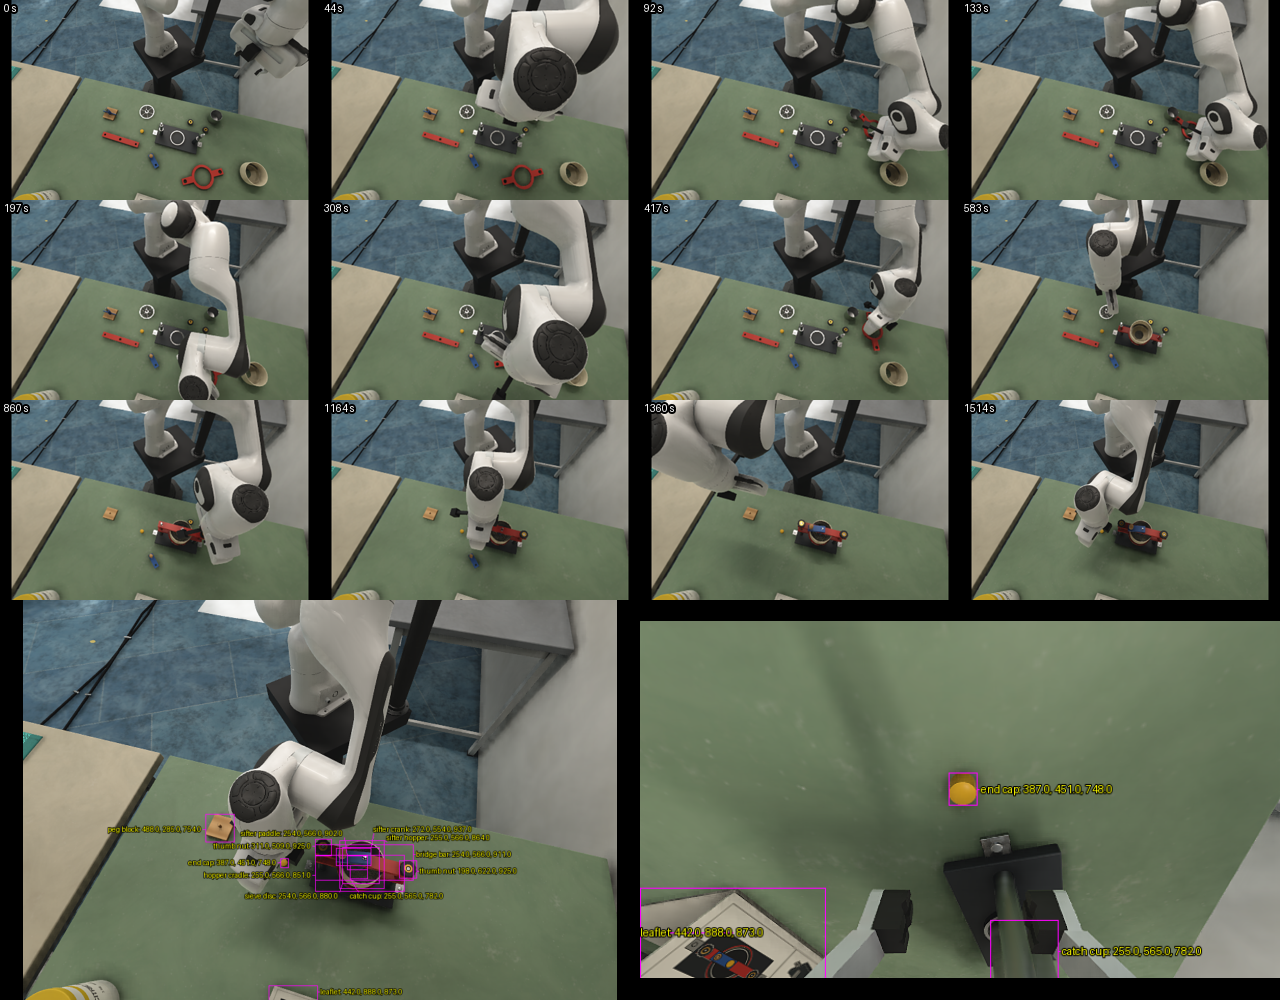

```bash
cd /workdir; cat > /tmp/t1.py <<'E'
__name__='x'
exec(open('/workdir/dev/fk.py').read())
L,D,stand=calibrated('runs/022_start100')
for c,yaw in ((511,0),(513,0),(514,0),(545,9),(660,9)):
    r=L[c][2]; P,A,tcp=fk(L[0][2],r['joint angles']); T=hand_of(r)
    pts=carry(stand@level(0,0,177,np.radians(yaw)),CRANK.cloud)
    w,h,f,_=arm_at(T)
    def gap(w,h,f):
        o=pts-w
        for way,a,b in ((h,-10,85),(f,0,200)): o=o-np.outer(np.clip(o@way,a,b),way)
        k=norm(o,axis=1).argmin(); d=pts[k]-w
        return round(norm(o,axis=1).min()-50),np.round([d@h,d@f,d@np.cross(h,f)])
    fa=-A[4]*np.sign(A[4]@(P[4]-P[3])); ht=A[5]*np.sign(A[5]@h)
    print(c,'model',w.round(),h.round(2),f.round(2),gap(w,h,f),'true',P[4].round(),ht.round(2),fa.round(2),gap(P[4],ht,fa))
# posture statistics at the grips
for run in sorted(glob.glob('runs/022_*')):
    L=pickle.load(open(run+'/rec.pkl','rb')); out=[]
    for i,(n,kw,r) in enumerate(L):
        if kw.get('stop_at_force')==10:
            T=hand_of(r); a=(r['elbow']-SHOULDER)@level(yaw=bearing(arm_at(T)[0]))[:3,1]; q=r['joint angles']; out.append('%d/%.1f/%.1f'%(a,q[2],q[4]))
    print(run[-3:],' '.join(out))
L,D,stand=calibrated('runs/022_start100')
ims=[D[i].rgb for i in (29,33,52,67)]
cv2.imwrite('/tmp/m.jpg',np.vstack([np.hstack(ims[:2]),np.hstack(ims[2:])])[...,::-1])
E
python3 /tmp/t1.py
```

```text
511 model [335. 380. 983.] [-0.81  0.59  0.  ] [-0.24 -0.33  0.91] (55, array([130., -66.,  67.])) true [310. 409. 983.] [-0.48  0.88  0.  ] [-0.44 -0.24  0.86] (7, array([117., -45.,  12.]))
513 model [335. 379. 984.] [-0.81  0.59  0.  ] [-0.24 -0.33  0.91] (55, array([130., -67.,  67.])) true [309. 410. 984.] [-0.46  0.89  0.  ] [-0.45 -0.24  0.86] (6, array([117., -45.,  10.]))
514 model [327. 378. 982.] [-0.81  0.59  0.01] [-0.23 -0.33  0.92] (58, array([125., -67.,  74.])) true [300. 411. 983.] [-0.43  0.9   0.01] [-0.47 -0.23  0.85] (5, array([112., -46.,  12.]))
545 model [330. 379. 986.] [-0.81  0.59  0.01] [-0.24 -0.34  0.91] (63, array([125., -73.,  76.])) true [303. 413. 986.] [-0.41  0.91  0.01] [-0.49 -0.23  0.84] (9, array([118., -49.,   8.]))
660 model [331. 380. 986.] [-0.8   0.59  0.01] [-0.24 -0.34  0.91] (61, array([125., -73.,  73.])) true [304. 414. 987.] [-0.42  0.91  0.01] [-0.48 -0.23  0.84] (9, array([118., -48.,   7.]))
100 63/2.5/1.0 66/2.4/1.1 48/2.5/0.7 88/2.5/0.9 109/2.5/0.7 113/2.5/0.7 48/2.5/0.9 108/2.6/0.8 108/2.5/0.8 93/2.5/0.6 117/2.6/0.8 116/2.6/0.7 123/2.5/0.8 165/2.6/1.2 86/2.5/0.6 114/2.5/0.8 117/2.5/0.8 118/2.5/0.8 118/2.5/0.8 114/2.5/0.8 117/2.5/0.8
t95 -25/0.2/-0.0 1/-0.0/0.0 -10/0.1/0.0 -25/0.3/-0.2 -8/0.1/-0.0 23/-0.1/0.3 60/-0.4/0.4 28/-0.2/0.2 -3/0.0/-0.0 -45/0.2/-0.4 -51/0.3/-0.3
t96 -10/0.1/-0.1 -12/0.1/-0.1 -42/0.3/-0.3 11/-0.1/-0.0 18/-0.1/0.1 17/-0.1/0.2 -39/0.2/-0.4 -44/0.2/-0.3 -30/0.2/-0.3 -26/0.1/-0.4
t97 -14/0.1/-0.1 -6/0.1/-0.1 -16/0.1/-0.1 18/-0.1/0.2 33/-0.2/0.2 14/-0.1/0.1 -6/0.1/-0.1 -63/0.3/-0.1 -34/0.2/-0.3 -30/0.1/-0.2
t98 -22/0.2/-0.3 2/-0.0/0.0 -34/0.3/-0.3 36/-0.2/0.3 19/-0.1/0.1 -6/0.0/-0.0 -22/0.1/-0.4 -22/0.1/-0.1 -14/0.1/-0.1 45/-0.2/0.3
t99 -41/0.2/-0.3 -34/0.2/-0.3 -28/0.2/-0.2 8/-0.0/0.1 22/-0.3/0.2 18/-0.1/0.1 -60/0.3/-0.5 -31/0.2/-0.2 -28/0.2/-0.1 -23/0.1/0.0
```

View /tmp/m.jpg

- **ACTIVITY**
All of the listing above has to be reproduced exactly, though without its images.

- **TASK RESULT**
```bash
cd /workdir; cat > /tmp/t1.py <<'E'
__name__='x'
exec(open('/workdir/dev/fk.py').read())
L,D,stand=calibrated('runs/022_start100')
for c,yaw in ((511,0),(513,0),(514,0),(545,9),(660,9)):
    r=L[c][2]; P,A,tcp=fk(L[0][2],r['joint angles']); T=hand_of(r)
    pts=carry(stand@level(0,0,177,np.radians(yaw)),CRANK.cloud)
    w,h,f,_=arm_at(T)
    def gap(w,h,f):
        o=pts-w
        for way,a,b in ((h,-10,85),(f,0,200)): o=o-np.outer(np.clip(o@way,a,b),way)
        k=norm(o,axis=1).argmin(); d=pts[k]-w
        return round(norm(o,axis=1).min()-50),np.round([d@h,d@f,d@np.cross(h,f)])
    fa=-A[4]*np.sign(A[4]@(P[4]-P[3])); ht=A[5]*np.sign(A[5]@h)
    print(c,'model',w.round(),h.round(2),f.round(2),gap(w,h,f),'true',P[4].round(),ht.round(2),fa.round(2),gap(P[4],ht,fa))
# posture statistics at the grips
for run in sorted(glob.glob('runs/022_*')):
    L=pickle.load(open(run+'/rec.pkl','rb')); out=[]
    for i,(n,kw,r) in enumerate(L):
        if kw.get('stop_at_force')==10:
            T=hand_of(r); a=(r['elbow']-SHOULDER)@level(yaw=bearing(arm_at(T)[0]))[:3,1]; q=r['joint angles']; out.append('%d/%.1f/%.1f'%(a,q[2],q[4]))
    print(run[-3:],' '.join(out))
L,D,stand=calibrated('runs/022_start100')
ims=[D[i].rgb for i in (29,33,52,67)]
cv2.imwrite('/tmp/m.jpg',np.vstack([np.hstack(ims[:2]),np.hstack(ims[2:])])[...,::-1])
E
python3 /tmp/t1.py
```

```text
511 model [335. 380. 983.] [-0.81  0.59  0.  ] [-0.24 -0.33  0.91] (55, array([130., -66.,  67.])) true [310. 409. 983.] [-0.48  0.88  0.  ] [-0.44 -0.24  0.86] (7, array([117., -45.,  12.]))
513 model [335. 379. 984.] [-0.81  0.59  0.  ] [-0.24 -0.33  0.91] (55, array([130., -67.,  67.])) true [309. 410. 984.] [-0.46  0.89  0.  ] [-0.45 -0.24  0.86] (6, array([117., -45.,  10.]))
514 model [327. 378. 982.] [-0.81  0.59  0.01] [-0.23 -0.33  0.92] (58, array([125., -67.,  74.])) true [300. 411. 983.] [-0.43  0.9   0.01] [-0.47 -0.23  0.85] (5, array([112., -46.,  12.]))
545 model [330. 379. 986.] [-0.81  0.59  0.01] [-0.24 -0.34  0.91] (63, array([125., -73.,  76.])) true [303. 413. 986.] [-0.41  0.91  0.01] [-0.49 -0.23  0.84] (9, array([118., -49.,   8.]))
660 model [331. 380. 986.] [-0.8   0.59  0.01] [-0.24 -0.34  0.91] (61, array([125., -73.,  73.])) true [304. 414. 987.] [-0.42  0.91  0.01] [-0.48 -0.23  0.84] (9, array([118., -48.,   7.]))
100 63/2.5/1.0 66/2.4/1.1 48/2.5/0.7 88/2.5/0.9 109/2.5/0.7 113/2.5/0.7 48/2.5/0.9 108/2.6/0.8 108/2.5/0.8 93/2.5/0.6 117/2.6/0.8 116/2.6/0.7 123/2.5/0.8 165/2.6/1.2 86/2.5/0.6 114/2.5/0.8 117/2.5/0.8 118/2.5/0.8 118/2.5/0.8 114/2.5/0.8 117/2.5/0.8
t95 -25/0.2/-0.0 1/-0.0/0.0 -10/0.1/0.0 -25/0.3/-0.2 -8/0.1/-0.0 23/-0.1/0.3 60/-0.4/0.4 28/-0.2/0.2 -3/0.0/-0.0 -45/0.2/-0.4 -51/0.3/-0.3
t96 -10/0.1/-0.1 -12/0.1/-0.1 -42/0.3/-0.3 11/-0.1/-0.0 18/-0.1/0.1 17/-0.1/0.2 -39/0.2/-0.4 -44/0.2/-0.3 -30/0.2/-0.3 -26/0.1/-0.4
t97 -14/0.1/-0.1 -6/0.1/-0.1 -16/0.1/-0.1 18/-0.1/0.2 33/-0.2/0.2 14/-0.1/0.1 -6/0.1/-0.1 -63/0.3/-0.1 -34/0.2/-0.3 -30/0.1/-0.2
t98 -22/0.2/-0.3 2/-0.0/0.0 -34/0.3/-0.3 36/-0.2/0.3 19/-0.1/0.1 -6/0.0/-0.0 -22/0.1/-0.4 -22/0.1/-0.1 -14/0.1/-0.1 45/-0.2/0.3
t99 -41/0.2/-0.3 -34/0.2/-0.3 -28/0.2/-0.2 8/-0.0/0.1 22/-0.3/0.2 18/-0.1/0.1 -60/0.3/-0.5 -31/0.2/-0.2 -28/0.2/-0.1 -23/0.1/0.0
```

View /tmp/m.jpg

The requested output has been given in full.